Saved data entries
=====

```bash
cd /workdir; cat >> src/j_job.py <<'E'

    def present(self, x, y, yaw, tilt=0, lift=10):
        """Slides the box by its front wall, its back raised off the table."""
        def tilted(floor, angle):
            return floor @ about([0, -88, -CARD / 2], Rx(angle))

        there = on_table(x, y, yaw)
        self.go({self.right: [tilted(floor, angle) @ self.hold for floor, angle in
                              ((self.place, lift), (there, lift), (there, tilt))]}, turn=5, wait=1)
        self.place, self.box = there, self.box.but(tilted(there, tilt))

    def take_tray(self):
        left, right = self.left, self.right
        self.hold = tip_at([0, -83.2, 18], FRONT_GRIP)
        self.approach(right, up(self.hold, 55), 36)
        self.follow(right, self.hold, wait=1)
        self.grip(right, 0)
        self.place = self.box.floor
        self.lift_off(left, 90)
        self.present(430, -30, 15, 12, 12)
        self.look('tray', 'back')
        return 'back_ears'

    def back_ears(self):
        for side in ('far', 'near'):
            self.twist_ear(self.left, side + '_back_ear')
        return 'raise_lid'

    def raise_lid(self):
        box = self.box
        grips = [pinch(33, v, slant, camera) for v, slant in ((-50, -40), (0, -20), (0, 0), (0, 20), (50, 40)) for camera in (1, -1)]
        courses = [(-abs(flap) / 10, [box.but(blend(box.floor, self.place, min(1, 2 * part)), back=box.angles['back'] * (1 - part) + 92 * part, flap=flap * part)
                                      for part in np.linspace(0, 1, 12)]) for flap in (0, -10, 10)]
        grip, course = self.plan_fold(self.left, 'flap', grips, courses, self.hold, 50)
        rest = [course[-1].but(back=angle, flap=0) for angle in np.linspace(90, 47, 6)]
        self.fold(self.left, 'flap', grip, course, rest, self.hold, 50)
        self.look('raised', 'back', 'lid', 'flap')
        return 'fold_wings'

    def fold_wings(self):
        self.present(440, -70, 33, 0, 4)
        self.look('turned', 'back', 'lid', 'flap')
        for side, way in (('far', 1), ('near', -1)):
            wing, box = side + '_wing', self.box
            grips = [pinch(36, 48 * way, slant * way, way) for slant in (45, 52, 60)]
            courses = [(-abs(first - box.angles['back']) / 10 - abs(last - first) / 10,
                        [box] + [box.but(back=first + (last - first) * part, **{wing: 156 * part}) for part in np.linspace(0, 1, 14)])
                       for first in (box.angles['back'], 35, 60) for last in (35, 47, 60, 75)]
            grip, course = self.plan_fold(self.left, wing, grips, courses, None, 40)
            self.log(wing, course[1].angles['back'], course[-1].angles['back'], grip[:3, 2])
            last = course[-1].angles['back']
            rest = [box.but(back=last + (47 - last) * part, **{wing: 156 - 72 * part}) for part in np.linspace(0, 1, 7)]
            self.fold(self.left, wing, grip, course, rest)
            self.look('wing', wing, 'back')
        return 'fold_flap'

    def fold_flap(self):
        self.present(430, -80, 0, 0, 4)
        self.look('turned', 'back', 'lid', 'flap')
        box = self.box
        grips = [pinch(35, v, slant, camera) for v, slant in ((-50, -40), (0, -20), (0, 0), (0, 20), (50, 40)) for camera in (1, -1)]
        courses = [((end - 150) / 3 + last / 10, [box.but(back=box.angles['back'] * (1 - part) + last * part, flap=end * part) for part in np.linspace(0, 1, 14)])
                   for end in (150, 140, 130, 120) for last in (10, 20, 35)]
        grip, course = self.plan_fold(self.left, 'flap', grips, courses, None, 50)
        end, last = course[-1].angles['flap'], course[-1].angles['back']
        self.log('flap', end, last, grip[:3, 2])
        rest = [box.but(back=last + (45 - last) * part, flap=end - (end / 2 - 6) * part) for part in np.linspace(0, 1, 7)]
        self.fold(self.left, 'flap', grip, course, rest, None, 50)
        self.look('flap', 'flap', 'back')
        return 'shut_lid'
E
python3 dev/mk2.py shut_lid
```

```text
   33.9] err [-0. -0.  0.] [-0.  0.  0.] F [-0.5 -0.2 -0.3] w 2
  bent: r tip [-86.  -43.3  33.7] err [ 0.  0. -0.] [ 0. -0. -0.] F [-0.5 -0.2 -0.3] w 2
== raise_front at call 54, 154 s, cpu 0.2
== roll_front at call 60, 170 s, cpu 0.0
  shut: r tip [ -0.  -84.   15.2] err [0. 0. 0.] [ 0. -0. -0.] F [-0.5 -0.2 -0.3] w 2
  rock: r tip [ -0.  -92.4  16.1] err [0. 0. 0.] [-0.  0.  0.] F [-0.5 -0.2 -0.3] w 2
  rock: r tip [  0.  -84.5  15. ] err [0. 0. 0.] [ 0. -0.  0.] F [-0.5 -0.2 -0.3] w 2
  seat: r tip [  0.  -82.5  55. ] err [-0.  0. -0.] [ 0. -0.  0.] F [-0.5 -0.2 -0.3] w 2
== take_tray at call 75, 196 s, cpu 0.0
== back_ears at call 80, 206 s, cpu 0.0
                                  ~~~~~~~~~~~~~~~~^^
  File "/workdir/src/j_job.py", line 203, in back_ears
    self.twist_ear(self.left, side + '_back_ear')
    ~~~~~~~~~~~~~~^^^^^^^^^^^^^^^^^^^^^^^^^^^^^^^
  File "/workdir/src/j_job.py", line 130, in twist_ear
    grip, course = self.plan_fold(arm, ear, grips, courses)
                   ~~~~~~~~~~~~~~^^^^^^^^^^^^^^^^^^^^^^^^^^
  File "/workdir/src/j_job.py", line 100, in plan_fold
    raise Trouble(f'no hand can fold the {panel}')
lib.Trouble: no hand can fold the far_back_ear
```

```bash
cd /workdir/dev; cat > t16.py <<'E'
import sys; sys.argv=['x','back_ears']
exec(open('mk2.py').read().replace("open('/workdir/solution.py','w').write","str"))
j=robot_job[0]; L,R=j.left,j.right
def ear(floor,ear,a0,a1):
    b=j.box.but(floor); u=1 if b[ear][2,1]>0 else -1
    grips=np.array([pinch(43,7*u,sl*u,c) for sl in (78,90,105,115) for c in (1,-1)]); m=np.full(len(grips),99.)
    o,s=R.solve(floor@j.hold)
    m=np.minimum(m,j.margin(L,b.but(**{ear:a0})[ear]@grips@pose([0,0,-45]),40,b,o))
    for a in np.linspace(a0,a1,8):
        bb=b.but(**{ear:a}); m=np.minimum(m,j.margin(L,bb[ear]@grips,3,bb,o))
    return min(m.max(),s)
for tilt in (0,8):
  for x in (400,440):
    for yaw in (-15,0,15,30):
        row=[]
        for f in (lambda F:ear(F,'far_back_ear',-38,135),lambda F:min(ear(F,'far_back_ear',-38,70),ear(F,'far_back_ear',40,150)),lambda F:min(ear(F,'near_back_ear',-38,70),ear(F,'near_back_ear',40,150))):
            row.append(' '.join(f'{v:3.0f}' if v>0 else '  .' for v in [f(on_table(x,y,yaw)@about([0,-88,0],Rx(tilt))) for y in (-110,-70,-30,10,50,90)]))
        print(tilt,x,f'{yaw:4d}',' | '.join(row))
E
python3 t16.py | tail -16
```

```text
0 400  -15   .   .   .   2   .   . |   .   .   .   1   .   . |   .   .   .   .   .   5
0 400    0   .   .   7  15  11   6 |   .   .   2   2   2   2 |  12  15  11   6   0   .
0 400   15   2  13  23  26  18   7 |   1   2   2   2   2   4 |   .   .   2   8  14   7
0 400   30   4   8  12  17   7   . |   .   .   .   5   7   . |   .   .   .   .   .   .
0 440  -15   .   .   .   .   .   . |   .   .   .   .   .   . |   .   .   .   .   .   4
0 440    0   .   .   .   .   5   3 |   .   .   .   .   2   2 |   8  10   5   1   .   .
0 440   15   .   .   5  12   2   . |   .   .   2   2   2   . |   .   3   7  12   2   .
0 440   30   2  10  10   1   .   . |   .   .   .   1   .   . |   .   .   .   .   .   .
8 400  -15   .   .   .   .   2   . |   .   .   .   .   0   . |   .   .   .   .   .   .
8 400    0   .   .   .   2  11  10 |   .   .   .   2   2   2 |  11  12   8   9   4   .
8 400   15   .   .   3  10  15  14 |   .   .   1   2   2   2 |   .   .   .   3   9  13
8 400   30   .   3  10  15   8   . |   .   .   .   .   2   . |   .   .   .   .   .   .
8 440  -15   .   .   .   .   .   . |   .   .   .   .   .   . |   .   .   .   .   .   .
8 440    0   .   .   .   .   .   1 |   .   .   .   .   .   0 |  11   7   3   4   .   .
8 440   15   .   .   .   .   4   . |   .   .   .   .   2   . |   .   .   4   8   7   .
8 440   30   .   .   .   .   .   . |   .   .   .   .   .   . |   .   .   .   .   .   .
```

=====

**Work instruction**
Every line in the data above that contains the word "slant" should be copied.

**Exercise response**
        grips = [pinch(33, v, slant, camera) for v, slant in ((-50, -40), (0, -20), (0, 0), (0, 20), (50, 40)) for camera in (1, -1)]
            grips = [pinch(36, 48 * way, slant * way, way) for slant in (45, 52, 60)]
        grips = [pinch(35, v, slant, camera) for v, slant in ((-50, -40), (0, -20), (0, 0), (0, 20), (50, 40)) for camera in (1, -1)]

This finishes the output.